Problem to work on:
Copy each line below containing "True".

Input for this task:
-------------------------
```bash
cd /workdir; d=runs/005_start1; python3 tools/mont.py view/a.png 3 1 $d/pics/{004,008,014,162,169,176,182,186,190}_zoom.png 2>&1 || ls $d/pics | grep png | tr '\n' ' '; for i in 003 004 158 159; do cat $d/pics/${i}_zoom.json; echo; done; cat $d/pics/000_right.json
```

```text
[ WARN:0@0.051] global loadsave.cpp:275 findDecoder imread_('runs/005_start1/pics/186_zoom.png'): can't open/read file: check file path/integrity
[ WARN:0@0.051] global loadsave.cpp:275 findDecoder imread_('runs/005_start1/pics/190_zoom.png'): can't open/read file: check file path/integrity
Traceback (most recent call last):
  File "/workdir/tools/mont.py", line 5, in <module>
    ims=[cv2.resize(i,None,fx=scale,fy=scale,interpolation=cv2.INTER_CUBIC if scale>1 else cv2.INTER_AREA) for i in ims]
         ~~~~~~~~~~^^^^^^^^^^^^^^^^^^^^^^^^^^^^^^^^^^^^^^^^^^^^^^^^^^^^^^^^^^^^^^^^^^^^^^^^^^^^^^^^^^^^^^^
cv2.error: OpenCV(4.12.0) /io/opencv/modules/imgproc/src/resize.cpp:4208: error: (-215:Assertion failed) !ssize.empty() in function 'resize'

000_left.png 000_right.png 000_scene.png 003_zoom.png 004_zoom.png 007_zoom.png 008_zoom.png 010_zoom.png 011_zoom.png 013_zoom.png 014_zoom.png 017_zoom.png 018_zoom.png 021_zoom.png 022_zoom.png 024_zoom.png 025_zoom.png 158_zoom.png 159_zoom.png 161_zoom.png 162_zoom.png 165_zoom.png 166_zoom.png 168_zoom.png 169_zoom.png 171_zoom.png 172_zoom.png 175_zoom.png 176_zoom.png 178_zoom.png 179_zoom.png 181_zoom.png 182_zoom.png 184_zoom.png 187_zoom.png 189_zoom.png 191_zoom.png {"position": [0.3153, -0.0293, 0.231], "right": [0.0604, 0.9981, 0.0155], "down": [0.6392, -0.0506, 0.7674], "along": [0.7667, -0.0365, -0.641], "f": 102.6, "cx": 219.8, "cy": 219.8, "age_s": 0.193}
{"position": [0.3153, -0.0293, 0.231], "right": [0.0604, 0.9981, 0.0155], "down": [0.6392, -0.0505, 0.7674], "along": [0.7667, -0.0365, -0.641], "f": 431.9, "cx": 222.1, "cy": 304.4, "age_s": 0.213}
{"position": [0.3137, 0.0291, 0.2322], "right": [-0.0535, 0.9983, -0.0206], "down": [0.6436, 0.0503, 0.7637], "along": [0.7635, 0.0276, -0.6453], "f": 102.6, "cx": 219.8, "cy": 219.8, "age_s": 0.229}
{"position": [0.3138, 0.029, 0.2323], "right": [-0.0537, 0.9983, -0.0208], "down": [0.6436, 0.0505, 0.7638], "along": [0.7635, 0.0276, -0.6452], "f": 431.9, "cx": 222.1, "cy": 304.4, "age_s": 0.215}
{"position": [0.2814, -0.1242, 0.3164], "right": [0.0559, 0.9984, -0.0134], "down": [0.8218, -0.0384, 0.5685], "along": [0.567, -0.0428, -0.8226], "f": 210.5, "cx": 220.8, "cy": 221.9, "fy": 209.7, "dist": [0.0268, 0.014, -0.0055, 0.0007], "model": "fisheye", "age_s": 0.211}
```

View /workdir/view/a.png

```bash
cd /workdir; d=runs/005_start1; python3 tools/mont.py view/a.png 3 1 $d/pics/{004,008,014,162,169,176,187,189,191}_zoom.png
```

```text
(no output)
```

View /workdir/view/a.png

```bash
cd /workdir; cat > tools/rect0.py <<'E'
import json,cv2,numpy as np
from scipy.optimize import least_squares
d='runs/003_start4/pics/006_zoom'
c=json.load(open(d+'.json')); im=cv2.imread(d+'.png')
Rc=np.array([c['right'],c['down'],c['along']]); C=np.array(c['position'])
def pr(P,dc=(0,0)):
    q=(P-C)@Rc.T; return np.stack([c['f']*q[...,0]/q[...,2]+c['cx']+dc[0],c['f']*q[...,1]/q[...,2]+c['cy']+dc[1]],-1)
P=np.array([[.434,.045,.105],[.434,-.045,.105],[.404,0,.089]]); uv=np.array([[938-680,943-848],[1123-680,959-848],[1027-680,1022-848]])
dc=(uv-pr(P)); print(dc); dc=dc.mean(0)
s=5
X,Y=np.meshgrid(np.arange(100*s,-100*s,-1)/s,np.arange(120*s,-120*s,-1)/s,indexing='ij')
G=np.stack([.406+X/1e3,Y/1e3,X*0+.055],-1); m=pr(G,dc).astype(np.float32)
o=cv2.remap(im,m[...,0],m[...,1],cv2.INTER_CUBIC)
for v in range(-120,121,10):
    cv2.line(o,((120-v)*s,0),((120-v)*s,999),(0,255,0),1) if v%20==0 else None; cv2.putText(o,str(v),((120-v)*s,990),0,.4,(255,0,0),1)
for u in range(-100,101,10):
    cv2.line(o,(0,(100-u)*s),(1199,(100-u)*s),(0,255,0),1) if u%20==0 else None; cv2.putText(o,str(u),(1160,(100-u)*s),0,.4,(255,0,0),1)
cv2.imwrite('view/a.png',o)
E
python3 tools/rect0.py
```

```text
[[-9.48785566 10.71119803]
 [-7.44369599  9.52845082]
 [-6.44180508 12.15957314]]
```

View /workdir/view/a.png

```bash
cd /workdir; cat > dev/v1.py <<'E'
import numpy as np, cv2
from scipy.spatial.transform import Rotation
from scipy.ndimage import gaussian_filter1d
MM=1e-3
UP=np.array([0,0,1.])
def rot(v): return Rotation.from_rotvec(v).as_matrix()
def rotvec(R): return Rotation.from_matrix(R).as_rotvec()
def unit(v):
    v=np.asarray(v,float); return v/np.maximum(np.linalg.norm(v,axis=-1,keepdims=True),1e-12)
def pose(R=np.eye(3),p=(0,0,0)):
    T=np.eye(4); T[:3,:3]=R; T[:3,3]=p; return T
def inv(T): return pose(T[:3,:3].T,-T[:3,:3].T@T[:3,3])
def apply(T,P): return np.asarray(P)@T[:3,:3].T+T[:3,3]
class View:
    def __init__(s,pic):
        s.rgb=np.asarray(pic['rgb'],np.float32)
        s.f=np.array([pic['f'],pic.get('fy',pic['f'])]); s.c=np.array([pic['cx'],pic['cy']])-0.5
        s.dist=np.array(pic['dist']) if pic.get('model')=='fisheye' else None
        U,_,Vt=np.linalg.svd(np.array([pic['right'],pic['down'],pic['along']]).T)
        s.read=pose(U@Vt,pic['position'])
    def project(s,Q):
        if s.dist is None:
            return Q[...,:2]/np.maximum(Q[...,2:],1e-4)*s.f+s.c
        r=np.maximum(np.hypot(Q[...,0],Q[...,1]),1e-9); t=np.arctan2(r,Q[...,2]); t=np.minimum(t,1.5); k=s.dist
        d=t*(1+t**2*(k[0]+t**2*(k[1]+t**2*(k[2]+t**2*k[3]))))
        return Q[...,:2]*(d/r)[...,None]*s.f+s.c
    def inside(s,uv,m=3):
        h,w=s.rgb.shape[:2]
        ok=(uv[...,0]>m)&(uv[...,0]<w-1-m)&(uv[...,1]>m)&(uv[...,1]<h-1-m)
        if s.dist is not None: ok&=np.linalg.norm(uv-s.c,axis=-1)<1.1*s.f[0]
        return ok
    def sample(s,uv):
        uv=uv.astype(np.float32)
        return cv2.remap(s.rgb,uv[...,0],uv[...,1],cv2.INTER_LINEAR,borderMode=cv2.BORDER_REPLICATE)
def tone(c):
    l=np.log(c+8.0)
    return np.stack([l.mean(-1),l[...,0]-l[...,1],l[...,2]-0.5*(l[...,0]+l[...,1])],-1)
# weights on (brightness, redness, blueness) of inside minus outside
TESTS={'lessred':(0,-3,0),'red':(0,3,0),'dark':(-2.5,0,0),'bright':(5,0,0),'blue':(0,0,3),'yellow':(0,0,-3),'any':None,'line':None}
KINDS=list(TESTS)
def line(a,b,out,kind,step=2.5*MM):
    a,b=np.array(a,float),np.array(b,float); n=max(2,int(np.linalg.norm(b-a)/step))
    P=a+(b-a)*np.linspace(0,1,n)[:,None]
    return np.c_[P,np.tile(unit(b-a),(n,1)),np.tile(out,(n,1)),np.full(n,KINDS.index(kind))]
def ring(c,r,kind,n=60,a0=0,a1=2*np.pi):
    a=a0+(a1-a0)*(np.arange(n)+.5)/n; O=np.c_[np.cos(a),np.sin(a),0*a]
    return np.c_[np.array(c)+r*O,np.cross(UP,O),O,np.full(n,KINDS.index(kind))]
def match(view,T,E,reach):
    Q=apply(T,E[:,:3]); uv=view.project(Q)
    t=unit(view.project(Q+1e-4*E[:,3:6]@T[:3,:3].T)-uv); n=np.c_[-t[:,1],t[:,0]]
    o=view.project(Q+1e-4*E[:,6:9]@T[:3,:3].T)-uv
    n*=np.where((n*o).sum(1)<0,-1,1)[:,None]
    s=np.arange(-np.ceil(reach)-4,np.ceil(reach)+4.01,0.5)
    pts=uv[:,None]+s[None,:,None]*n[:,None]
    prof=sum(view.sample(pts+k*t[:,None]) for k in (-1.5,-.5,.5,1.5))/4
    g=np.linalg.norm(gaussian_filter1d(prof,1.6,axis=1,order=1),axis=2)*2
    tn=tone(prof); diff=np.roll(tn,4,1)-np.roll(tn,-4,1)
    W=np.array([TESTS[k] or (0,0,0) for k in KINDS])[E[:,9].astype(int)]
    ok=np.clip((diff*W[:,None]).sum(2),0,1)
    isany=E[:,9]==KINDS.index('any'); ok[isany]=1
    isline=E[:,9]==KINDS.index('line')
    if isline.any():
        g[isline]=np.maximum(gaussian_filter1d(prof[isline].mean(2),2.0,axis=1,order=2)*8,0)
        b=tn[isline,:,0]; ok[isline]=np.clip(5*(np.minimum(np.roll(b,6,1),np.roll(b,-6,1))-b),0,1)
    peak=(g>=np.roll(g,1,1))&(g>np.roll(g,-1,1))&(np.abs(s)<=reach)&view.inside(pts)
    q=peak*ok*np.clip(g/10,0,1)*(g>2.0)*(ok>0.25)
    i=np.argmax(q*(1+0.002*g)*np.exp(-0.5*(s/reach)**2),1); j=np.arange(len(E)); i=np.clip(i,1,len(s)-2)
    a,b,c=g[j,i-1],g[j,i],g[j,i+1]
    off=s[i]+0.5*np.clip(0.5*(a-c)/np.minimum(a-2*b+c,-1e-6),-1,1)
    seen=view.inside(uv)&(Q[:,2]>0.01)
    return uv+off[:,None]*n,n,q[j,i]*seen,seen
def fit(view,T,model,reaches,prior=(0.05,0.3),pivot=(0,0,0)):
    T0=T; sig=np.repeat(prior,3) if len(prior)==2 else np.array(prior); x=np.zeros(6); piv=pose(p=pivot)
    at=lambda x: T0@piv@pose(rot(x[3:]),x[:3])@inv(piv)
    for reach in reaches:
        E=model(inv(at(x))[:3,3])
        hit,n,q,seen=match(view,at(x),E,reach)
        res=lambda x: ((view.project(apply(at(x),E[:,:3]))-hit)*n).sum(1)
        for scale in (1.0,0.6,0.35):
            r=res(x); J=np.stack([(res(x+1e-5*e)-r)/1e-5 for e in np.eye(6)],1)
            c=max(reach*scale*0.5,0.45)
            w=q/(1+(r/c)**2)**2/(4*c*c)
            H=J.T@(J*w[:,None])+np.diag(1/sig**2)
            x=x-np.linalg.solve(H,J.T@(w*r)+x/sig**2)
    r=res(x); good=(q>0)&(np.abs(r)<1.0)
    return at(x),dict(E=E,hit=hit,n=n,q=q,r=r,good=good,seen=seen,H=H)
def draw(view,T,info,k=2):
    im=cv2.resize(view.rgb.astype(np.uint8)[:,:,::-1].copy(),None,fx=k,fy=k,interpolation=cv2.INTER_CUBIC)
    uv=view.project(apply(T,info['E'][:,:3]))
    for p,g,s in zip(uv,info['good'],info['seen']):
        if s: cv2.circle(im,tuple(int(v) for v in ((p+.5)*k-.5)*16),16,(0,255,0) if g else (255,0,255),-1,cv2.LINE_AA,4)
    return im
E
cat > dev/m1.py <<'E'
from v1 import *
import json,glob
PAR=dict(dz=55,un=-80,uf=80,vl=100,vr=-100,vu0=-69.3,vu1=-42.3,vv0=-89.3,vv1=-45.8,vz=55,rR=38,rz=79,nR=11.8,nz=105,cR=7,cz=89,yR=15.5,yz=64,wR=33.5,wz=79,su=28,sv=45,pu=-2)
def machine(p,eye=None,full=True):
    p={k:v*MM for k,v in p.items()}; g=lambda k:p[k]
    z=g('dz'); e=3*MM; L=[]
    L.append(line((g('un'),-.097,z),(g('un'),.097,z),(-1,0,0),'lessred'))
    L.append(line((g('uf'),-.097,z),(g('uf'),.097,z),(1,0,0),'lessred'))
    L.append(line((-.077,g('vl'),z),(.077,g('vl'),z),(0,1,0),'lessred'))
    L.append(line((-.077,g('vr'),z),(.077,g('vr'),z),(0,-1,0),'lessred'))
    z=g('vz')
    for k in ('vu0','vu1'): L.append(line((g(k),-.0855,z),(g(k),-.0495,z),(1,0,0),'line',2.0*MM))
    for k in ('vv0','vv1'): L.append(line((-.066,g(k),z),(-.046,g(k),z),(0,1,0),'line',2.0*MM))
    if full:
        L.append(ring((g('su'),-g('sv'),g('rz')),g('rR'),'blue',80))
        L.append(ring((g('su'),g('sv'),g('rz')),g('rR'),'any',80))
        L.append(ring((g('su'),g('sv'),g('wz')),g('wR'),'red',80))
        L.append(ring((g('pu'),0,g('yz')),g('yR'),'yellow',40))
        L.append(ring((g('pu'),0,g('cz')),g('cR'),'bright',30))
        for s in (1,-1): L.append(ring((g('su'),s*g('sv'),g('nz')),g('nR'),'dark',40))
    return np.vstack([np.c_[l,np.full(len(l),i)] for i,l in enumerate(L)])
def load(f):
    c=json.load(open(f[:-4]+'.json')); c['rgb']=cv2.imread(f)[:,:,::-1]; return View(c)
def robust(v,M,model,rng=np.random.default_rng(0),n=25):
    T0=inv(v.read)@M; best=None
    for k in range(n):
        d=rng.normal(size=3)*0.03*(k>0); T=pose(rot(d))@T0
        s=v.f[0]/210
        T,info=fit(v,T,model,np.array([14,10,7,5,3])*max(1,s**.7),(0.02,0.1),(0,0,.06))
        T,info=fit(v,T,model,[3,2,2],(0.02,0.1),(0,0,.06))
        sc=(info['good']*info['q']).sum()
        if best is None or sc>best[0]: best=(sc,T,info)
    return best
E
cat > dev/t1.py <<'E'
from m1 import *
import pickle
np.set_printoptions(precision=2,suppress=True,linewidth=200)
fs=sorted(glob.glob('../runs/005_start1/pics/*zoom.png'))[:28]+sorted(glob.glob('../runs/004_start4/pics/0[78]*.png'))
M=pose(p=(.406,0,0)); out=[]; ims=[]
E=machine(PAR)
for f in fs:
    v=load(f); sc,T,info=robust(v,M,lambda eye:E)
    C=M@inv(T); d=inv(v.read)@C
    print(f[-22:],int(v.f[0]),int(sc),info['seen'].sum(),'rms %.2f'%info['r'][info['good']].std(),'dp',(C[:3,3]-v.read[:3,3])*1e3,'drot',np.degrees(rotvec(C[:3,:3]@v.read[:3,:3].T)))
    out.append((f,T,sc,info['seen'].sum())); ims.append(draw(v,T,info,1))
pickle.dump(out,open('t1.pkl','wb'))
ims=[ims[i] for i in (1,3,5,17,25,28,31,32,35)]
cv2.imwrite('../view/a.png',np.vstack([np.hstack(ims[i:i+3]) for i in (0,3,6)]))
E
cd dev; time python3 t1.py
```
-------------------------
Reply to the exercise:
    v=np.asarray(v,float); return v/np.maximum(np.linalg.norm(v,axis=-1,keepdims=True),1e-12)
def machine(p,eye=None,full=True):
np.set_printoptions(precision=2,suppress=True,linewidth=200)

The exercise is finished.